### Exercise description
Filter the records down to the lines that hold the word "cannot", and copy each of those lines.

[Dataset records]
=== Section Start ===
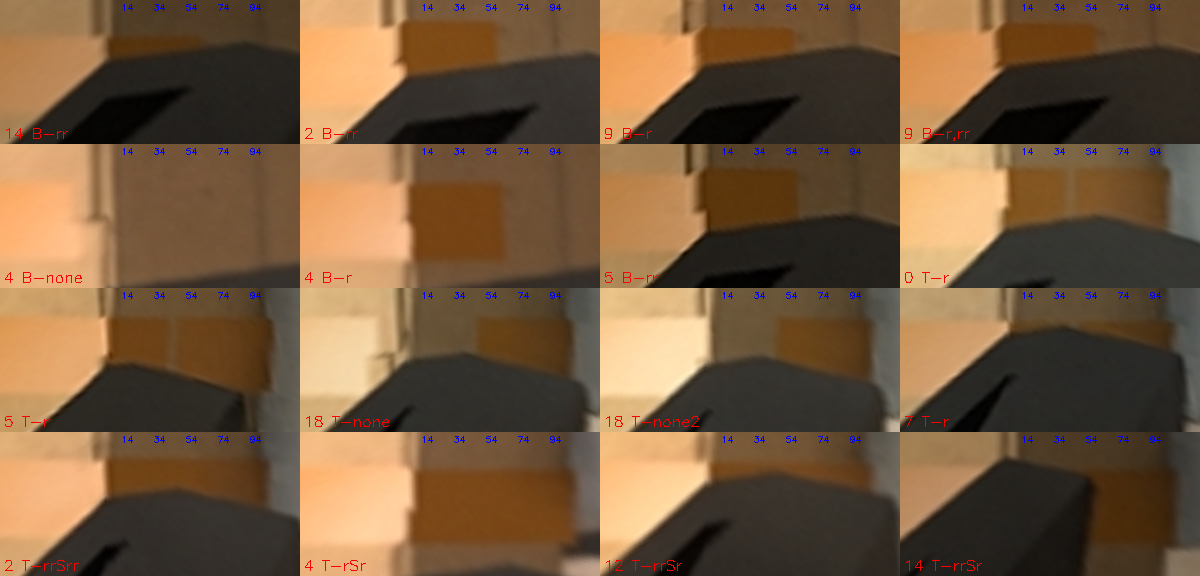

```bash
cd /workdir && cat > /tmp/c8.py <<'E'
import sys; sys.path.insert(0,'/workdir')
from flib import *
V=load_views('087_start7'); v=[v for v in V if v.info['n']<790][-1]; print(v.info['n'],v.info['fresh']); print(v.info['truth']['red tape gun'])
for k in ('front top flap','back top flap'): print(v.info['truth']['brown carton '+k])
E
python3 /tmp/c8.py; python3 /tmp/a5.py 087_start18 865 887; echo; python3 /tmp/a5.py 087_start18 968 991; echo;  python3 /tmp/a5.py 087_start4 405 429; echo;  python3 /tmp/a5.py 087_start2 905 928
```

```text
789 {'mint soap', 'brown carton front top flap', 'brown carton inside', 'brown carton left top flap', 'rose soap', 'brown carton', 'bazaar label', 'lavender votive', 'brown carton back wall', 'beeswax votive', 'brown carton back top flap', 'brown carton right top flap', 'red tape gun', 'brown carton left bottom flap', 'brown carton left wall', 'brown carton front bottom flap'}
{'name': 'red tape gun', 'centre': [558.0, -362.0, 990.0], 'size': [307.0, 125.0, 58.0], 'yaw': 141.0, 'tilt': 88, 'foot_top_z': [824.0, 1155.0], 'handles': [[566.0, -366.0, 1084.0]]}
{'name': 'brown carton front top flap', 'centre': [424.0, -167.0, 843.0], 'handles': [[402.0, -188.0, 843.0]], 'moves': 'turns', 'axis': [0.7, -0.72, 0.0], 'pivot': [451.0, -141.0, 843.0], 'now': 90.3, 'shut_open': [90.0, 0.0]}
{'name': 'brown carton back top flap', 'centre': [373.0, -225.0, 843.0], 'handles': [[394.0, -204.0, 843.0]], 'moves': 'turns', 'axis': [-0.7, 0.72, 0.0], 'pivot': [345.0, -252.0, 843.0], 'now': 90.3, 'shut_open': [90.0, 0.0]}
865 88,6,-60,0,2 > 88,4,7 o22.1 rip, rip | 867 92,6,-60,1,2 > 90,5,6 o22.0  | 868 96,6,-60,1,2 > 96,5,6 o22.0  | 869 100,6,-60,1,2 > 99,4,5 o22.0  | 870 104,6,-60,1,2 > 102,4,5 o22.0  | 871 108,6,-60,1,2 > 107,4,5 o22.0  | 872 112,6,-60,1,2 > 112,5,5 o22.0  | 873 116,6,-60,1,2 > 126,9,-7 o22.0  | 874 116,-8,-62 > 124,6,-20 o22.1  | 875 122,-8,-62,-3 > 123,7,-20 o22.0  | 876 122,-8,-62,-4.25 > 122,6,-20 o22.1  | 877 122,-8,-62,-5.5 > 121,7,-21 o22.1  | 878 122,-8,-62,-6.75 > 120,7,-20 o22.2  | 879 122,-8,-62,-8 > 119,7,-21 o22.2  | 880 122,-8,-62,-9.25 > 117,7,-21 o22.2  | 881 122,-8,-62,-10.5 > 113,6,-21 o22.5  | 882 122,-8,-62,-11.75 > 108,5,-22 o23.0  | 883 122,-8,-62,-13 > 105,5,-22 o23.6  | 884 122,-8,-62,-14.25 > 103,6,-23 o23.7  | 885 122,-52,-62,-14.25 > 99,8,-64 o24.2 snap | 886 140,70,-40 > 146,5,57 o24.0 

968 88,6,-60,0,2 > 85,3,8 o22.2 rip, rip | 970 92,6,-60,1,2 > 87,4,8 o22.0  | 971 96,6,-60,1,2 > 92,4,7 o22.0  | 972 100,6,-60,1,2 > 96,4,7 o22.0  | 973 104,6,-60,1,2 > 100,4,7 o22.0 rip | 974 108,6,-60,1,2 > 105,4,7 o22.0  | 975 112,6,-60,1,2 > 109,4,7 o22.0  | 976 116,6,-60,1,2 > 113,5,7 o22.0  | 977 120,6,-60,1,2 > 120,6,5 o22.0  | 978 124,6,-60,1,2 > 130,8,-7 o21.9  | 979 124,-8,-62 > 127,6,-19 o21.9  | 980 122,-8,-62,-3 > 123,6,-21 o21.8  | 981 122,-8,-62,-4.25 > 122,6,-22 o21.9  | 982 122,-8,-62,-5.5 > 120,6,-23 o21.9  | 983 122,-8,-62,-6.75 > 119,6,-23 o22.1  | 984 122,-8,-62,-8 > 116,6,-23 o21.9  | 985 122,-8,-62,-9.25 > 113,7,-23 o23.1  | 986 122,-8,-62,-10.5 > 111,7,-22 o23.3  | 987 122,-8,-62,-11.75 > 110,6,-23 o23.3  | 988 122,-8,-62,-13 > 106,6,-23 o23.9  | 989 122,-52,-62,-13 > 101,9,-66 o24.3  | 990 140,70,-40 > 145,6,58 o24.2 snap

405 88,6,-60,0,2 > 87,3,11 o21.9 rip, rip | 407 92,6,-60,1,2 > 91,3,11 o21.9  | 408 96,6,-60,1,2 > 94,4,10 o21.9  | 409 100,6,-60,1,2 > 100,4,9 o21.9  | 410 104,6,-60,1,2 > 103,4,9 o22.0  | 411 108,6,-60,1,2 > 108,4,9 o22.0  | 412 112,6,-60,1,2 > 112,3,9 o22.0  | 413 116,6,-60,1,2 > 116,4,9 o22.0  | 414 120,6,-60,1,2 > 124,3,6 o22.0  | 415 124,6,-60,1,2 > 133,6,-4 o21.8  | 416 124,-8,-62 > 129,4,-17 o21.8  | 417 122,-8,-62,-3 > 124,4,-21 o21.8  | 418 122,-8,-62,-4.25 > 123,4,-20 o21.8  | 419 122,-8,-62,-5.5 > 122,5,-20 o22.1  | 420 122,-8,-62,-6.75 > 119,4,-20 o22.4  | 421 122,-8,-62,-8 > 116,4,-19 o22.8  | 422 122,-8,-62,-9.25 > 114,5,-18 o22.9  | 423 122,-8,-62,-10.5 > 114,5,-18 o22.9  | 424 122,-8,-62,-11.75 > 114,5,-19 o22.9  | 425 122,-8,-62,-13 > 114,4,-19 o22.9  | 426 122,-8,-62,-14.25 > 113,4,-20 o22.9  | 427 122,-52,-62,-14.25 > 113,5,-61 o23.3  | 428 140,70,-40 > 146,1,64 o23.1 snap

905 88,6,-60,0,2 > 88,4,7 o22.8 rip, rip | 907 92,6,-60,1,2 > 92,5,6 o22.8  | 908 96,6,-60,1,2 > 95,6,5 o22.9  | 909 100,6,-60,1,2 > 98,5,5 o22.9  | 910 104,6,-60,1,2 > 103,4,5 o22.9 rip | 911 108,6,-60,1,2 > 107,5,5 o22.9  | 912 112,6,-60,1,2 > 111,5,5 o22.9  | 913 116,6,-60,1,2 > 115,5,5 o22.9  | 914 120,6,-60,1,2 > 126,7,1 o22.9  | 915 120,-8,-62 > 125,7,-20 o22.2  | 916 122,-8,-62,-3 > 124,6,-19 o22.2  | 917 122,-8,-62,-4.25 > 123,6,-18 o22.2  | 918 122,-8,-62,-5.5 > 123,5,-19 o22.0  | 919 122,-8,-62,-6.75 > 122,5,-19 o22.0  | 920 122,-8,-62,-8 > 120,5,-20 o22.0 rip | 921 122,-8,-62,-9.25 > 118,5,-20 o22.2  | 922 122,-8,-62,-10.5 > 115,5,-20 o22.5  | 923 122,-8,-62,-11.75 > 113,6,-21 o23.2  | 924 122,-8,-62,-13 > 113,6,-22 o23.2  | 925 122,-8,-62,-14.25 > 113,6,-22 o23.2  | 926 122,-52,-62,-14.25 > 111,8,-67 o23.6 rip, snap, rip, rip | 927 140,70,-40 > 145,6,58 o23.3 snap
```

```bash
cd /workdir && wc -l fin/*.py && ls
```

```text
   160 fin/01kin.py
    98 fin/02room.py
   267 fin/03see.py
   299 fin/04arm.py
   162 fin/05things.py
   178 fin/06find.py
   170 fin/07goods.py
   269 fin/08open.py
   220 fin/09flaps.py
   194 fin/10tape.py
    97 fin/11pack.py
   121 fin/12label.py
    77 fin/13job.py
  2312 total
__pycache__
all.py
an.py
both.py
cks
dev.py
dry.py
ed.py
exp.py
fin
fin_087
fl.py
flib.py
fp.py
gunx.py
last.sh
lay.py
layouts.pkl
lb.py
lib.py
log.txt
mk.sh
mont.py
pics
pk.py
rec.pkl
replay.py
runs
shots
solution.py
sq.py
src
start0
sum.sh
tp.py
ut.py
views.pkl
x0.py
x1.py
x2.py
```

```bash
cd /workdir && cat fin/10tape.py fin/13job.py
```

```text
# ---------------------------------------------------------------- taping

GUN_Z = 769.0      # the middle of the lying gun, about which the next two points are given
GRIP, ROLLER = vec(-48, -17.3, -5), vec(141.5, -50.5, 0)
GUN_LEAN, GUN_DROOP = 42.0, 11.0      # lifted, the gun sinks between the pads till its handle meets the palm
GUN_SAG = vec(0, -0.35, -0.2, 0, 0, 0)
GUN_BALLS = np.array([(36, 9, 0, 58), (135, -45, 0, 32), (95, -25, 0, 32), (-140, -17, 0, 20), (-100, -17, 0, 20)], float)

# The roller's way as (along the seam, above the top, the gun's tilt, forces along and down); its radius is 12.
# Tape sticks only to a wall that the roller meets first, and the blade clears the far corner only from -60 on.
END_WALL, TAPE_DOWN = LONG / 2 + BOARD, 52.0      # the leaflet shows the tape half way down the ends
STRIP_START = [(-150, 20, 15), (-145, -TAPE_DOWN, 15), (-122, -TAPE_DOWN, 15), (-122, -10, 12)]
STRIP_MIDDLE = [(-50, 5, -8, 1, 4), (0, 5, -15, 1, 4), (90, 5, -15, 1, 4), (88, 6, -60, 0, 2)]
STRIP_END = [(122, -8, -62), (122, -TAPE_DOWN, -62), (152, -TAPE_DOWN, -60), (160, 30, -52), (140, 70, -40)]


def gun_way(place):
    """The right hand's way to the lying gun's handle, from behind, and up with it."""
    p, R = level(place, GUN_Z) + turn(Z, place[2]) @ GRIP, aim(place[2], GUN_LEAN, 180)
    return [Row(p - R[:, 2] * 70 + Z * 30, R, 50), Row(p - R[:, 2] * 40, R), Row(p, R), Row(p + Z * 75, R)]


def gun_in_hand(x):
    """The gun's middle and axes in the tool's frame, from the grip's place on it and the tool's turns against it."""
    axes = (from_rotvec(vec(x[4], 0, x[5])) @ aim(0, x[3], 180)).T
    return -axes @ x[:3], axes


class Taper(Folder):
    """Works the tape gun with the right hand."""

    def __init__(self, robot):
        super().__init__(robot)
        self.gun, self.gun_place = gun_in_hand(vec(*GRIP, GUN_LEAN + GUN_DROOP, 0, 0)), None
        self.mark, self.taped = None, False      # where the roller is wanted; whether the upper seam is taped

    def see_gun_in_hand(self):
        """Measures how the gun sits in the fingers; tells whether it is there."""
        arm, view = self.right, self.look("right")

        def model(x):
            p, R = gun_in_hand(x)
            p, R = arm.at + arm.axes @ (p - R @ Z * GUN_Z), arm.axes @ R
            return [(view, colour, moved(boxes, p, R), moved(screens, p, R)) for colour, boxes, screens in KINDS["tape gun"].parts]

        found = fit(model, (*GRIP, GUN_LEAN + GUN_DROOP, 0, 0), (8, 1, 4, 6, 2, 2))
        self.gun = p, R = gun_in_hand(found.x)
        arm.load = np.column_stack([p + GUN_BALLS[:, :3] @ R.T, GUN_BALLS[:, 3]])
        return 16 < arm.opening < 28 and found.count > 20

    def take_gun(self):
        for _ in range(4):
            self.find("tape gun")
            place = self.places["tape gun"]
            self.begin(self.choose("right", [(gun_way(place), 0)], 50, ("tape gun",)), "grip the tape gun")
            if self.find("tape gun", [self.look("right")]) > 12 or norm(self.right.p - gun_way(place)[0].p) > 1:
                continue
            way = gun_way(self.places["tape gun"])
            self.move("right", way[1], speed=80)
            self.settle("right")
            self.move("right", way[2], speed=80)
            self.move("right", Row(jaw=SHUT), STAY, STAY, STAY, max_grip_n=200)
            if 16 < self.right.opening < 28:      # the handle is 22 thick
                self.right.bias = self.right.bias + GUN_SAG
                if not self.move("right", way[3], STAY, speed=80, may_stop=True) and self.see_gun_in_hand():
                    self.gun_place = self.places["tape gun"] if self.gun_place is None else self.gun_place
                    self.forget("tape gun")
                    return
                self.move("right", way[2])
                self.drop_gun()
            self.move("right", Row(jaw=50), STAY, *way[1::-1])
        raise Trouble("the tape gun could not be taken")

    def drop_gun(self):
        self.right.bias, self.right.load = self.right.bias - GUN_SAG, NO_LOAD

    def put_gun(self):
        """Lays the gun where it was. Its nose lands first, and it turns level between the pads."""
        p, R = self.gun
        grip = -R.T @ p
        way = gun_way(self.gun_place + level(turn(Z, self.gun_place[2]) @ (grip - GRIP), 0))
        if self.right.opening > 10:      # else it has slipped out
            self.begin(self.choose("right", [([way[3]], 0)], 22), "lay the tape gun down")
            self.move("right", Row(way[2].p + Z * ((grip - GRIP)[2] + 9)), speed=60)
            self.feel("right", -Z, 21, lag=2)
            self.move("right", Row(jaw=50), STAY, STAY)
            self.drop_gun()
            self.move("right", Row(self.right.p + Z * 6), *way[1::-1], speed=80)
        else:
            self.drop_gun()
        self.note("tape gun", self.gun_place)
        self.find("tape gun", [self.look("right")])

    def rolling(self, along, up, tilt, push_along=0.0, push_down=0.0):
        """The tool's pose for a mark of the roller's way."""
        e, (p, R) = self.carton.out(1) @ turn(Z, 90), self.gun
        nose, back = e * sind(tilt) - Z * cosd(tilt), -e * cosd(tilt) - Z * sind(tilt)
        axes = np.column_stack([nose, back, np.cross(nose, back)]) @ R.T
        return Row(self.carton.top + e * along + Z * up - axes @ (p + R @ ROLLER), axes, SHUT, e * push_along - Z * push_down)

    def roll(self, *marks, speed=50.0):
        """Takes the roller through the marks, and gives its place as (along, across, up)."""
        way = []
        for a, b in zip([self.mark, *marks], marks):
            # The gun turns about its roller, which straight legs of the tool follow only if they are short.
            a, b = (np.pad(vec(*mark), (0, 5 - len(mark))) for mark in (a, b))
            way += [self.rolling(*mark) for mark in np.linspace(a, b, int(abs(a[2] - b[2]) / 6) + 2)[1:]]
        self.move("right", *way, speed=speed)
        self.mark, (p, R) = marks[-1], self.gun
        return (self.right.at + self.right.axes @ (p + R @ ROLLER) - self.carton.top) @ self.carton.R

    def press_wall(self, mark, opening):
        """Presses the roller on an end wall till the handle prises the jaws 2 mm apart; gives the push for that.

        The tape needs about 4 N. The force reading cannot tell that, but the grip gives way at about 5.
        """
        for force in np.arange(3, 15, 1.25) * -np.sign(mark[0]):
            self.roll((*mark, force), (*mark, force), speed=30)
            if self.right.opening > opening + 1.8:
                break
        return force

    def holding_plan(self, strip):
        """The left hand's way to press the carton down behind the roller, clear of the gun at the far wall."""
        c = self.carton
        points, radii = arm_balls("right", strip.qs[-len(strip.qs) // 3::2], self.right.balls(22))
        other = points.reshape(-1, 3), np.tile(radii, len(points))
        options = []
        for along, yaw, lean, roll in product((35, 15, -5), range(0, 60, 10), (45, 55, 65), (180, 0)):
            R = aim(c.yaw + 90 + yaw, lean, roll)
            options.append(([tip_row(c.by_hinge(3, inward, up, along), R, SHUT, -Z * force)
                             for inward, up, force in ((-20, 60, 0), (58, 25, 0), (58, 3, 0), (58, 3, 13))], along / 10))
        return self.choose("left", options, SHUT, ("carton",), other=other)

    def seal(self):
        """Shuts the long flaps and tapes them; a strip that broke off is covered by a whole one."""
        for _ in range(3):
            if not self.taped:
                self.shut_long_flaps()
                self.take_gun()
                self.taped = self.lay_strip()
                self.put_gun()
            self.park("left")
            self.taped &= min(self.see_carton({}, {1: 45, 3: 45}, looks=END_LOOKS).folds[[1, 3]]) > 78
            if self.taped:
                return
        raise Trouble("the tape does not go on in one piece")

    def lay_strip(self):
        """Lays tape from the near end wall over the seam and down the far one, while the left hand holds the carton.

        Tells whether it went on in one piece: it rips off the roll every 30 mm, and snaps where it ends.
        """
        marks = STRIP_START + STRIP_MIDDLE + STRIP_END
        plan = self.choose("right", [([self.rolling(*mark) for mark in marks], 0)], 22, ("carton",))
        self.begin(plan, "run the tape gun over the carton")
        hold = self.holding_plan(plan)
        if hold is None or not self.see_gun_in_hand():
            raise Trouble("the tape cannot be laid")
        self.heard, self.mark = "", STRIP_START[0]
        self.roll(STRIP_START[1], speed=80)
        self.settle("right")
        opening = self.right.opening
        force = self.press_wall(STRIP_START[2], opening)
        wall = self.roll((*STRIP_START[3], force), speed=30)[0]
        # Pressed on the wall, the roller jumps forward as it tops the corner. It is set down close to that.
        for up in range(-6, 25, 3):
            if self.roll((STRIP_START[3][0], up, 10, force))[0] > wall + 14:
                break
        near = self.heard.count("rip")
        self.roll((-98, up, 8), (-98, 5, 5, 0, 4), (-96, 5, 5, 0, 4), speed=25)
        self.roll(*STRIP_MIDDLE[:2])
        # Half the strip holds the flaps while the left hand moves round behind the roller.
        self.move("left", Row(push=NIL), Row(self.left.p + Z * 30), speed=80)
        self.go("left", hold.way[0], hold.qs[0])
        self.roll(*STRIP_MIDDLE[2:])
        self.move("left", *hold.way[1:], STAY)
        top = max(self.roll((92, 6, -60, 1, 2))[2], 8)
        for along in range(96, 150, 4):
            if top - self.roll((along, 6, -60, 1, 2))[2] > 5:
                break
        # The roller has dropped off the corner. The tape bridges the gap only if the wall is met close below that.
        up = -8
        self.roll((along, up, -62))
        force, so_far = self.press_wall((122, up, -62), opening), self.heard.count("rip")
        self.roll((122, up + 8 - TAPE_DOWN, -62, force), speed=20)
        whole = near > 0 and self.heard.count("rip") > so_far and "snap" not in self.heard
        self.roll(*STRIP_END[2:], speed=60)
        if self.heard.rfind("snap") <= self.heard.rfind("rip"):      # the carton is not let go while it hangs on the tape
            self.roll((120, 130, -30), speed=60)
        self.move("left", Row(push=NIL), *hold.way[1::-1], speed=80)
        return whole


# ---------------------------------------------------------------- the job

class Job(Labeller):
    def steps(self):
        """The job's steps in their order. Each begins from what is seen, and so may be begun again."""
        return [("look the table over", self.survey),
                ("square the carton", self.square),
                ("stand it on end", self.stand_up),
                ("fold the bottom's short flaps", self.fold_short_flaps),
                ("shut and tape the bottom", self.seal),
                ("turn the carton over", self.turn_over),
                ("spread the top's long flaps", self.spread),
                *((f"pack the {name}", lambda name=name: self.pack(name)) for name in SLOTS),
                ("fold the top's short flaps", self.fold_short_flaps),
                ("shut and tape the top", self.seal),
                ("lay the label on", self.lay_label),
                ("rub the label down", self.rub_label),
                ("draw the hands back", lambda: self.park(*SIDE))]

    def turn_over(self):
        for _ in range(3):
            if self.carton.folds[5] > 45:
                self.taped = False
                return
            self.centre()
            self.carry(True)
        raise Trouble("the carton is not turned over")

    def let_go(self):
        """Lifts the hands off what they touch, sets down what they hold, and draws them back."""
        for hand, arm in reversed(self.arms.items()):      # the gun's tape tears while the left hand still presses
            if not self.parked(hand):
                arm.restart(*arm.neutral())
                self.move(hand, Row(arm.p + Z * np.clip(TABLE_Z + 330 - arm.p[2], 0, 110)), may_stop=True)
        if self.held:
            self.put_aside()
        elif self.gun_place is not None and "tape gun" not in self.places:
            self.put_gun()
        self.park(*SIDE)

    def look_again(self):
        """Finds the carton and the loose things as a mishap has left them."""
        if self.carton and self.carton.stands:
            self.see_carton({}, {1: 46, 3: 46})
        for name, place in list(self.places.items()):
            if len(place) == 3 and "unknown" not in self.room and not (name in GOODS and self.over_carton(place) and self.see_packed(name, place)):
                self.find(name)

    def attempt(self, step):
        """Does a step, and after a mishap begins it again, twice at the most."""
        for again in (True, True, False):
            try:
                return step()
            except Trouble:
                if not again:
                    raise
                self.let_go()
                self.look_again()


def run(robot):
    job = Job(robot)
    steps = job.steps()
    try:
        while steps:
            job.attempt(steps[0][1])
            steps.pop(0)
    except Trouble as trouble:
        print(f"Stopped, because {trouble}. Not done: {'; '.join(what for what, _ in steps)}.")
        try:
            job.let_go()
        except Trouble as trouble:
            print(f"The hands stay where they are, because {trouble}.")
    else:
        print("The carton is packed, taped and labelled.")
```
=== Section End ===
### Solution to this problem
        The tape needs about 4 N. The force reading cannot tell that, but the grip gives way at about 5.
            raise Trouble("the tape cannot be laid")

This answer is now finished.